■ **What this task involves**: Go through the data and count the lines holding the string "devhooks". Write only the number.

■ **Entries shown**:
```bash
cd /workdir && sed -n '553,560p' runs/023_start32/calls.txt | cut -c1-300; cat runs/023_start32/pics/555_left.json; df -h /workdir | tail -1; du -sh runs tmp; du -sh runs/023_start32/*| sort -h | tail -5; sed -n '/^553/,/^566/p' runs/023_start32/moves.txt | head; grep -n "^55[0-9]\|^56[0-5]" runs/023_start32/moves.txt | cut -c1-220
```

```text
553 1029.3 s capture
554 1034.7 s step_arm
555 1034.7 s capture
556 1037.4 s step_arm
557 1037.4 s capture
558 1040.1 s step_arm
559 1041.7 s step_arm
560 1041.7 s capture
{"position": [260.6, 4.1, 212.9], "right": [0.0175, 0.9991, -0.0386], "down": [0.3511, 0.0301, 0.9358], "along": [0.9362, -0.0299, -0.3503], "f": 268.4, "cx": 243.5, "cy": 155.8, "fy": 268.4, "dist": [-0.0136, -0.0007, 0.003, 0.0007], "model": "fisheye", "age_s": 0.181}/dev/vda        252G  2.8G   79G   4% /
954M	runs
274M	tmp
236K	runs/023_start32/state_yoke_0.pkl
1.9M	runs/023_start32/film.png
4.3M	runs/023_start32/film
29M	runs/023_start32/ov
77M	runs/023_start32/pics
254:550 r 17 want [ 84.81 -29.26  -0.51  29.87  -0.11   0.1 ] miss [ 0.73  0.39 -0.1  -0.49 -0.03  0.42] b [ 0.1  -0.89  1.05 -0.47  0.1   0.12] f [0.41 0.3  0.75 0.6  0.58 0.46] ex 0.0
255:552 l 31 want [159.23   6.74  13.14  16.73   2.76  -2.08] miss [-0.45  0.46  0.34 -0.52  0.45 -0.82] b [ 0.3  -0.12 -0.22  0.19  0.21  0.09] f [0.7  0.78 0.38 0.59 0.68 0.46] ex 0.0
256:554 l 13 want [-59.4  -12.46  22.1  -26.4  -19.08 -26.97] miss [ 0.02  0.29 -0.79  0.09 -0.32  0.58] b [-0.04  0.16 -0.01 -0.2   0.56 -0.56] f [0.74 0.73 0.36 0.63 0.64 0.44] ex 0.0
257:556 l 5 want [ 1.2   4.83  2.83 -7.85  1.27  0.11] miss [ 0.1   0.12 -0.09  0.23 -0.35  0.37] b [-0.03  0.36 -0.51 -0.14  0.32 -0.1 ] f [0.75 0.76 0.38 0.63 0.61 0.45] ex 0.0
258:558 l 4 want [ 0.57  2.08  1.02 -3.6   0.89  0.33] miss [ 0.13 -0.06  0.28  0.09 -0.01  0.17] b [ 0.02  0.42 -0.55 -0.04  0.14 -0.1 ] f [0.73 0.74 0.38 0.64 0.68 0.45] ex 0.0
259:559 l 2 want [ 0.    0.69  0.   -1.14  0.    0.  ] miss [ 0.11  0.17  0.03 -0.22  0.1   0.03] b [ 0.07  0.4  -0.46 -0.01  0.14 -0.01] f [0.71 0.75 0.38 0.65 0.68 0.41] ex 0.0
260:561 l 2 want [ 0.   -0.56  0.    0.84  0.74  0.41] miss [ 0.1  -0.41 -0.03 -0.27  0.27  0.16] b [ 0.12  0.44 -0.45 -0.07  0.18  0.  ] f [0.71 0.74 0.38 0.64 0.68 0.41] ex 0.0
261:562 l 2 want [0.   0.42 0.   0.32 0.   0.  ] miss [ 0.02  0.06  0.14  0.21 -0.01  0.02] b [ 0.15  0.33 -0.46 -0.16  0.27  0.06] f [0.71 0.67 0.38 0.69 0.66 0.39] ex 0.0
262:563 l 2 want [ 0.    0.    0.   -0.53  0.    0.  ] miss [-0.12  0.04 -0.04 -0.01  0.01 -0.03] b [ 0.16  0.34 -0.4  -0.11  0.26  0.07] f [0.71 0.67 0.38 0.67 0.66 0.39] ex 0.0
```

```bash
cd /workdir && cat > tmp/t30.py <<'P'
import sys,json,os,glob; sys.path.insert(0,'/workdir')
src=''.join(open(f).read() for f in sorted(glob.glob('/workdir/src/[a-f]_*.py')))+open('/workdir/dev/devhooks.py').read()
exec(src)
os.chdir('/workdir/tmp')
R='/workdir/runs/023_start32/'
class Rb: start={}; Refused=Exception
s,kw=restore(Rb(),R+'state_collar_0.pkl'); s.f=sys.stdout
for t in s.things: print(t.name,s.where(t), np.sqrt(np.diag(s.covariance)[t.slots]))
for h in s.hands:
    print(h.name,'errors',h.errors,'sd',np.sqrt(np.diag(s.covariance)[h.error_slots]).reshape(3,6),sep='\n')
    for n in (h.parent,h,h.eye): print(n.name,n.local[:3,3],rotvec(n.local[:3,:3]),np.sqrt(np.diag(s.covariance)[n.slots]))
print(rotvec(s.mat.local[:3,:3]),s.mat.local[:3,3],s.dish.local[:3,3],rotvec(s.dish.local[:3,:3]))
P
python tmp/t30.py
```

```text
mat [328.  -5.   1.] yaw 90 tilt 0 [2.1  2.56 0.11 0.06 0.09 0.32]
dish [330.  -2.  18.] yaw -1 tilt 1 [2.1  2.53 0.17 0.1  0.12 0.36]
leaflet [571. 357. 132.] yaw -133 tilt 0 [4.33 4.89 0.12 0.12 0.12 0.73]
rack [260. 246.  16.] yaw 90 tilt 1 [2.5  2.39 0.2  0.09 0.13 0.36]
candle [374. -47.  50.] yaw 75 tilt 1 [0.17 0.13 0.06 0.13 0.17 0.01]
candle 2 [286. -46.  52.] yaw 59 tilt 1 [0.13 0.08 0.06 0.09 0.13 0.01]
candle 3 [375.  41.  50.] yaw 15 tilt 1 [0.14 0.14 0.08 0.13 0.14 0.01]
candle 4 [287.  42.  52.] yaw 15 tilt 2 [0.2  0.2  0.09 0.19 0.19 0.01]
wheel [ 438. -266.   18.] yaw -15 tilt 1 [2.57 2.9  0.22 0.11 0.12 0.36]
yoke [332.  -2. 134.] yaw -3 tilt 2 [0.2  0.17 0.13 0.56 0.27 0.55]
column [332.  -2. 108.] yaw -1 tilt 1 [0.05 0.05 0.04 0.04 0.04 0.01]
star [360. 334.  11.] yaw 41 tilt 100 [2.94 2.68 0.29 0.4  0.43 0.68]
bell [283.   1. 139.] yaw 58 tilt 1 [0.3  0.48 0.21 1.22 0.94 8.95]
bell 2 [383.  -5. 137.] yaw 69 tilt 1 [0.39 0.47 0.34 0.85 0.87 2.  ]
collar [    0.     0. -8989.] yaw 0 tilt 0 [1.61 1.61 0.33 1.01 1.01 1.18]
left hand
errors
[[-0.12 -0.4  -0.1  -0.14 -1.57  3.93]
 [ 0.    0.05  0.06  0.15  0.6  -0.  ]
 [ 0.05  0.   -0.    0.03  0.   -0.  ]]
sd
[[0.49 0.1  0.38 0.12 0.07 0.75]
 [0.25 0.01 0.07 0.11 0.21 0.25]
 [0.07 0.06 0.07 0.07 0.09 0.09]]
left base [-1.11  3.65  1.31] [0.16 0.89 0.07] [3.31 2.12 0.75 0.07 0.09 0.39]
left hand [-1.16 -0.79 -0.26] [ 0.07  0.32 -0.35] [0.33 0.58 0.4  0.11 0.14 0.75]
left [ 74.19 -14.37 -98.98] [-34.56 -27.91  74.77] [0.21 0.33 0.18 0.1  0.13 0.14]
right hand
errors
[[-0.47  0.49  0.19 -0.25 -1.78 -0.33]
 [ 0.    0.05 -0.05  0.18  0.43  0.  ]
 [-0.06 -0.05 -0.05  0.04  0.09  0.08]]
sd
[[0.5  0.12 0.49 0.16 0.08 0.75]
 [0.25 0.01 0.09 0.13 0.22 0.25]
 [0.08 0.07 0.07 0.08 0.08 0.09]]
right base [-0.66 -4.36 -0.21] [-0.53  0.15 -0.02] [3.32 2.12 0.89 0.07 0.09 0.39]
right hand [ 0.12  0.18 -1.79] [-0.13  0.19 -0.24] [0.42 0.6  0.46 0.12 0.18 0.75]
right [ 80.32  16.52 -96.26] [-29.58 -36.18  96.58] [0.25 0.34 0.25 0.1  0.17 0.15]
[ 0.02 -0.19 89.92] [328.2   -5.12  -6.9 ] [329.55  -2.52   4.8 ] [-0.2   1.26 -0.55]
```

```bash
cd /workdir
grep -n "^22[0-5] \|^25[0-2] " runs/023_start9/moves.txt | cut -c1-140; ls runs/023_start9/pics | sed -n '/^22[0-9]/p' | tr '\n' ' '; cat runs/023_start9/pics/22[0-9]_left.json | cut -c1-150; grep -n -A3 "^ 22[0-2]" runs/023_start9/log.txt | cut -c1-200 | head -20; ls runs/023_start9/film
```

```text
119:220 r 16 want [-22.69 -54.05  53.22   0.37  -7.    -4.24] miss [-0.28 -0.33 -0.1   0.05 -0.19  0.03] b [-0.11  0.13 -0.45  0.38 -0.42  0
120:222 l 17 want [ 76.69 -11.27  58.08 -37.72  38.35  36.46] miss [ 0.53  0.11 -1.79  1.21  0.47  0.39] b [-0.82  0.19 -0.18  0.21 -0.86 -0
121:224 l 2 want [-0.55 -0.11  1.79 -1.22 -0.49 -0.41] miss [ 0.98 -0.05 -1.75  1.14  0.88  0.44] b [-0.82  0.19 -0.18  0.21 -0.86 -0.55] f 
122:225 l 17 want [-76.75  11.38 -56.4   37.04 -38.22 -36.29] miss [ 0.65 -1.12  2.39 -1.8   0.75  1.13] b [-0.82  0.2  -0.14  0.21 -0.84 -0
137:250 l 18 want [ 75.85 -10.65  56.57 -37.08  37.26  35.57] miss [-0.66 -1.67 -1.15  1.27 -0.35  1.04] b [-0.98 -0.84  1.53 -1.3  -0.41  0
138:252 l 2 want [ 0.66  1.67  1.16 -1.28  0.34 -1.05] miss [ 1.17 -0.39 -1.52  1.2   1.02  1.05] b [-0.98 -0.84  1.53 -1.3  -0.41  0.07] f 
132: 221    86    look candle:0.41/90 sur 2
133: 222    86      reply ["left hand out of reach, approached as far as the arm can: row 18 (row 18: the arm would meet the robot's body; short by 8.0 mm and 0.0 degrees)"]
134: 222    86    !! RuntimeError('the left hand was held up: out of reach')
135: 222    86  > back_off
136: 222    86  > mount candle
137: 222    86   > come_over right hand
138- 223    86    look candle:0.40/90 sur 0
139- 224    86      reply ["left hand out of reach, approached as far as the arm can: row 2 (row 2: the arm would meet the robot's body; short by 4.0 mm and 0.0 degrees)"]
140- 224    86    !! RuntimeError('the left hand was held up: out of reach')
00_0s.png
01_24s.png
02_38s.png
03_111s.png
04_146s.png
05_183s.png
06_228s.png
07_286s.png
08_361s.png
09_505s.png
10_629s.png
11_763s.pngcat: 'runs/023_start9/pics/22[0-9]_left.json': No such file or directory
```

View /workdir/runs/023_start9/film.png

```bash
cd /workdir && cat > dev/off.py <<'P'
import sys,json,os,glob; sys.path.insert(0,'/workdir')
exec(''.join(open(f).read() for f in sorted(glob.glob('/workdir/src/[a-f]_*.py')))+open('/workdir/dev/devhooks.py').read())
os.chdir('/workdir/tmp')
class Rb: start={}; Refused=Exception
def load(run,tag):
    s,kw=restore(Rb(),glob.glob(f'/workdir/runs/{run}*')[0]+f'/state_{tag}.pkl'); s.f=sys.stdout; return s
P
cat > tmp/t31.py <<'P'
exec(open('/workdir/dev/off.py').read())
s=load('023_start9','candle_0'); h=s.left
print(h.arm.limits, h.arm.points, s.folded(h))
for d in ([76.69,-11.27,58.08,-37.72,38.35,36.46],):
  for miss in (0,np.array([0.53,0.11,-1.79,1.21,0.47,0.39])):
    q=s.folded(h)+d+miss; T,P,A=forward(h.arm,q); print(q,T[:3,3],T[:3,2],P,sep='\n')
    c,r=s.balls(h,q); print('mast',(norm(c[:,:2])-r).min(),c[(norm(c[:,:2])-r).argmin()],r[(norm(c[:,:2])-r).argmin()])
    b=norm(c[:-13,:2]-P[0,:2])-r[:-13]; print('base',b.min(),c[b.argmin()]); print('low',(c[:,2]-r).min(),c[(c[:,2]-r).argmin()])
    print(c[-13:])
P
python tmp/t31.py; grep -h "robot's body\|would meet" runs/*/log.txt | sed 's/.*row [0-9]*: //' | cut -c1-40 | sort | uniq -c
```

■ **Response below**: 2